Oknum polisi yang terbukti melakukan pungutan liar (pungli) sebesar Rp 1 juta di kawasan Colombo, Surabaya, kini menghadapi sanksi berat. Kapolrestabes Surabaya, Kombes Pol Pasma Royce, telah mengeluarkan perintah tegas untuk mendemosi dan memutasi oknum tersebut sebagai bentuk penegakan disiplin.
Kasus yang membelit anggota kepolisian ini sontak menjadi sorotan publik di Surabaya. Besaran pungli yang terungkap, yakni Rp 1 juta, dianggap cukup signifikan dan mencoreng citra institusi Polri di mata masyarakat.

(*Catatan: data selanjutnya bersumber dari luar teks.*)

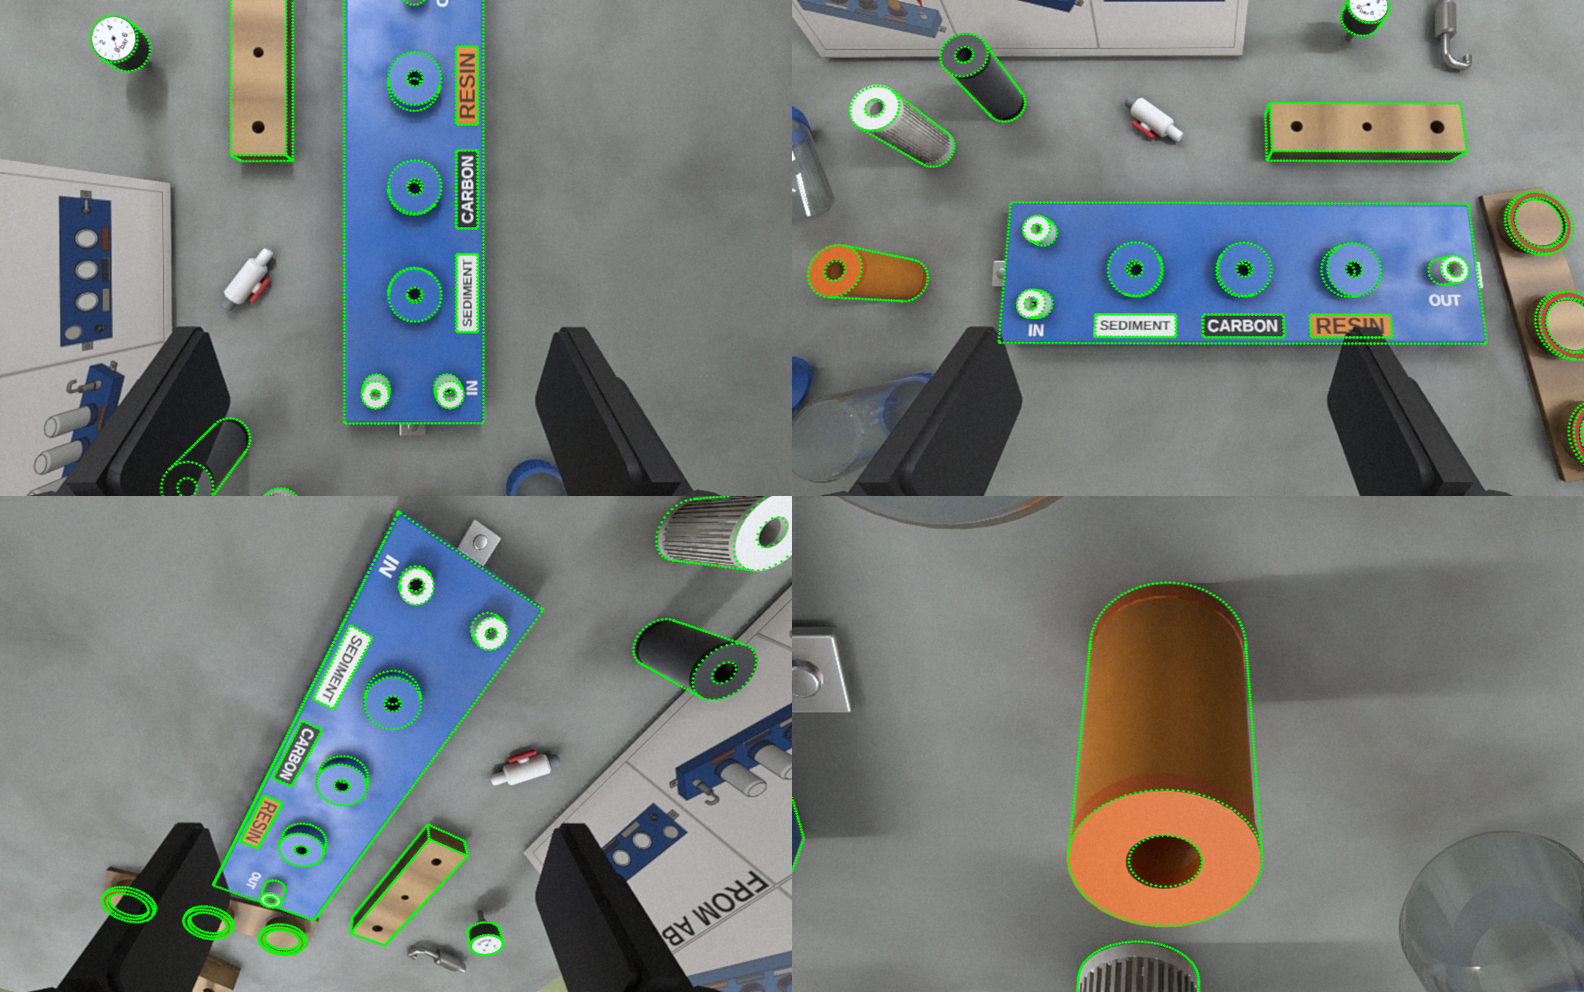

Menanggapi hal tersebut, Kombes Pol Pasma Royce menegaskan komitmennya untuk memberantas segala bentuk pelanggaran, termasuk pungli. “Saya sudah perintahkan untuk didemosi dan dimutasi oknum yang melakukan pungli itu,” ujar Kombes Pol Pasma Royce, menanggapi pertanyaan wartawan pada Kamis (13/6/2024).
Lebih lanjut, Kombes Pol Pasma Royce menekankan bahwa tindakan tegas ini diambil untuk memberikan efek jera dan menjaga kepercayaan publik terhadap kepolisian. Ia juga mengimbau seluruh jajarannya untuk tidak melakukan tindakan serupa yang dapat merugikan masyarakat dan institusi.
Perintah mutasi dan demosi ini diharapkan dapat menjadi peringatan keras bagi oknum lain yang mungkin memiliki niat serupa. Selain sanksi disiplin, proses hukum lebih lanjut juga tidak menutup kemungkinan akan ditempuh tergantung pada hasil penyelidikan mendalam yang dilakukan.
Kasus pungli di kawasan Colombo ini menjadi bukti bahwa pengawasan internal di lingkungan kepolisian terus ditingkatkan. Kapolrestabes Surabaya berjanji akan terus menindak tegas setiap pelanggaran yang terjadi, demi terciptanya citra Polri yang bersih dan profesional di mata masyarakat.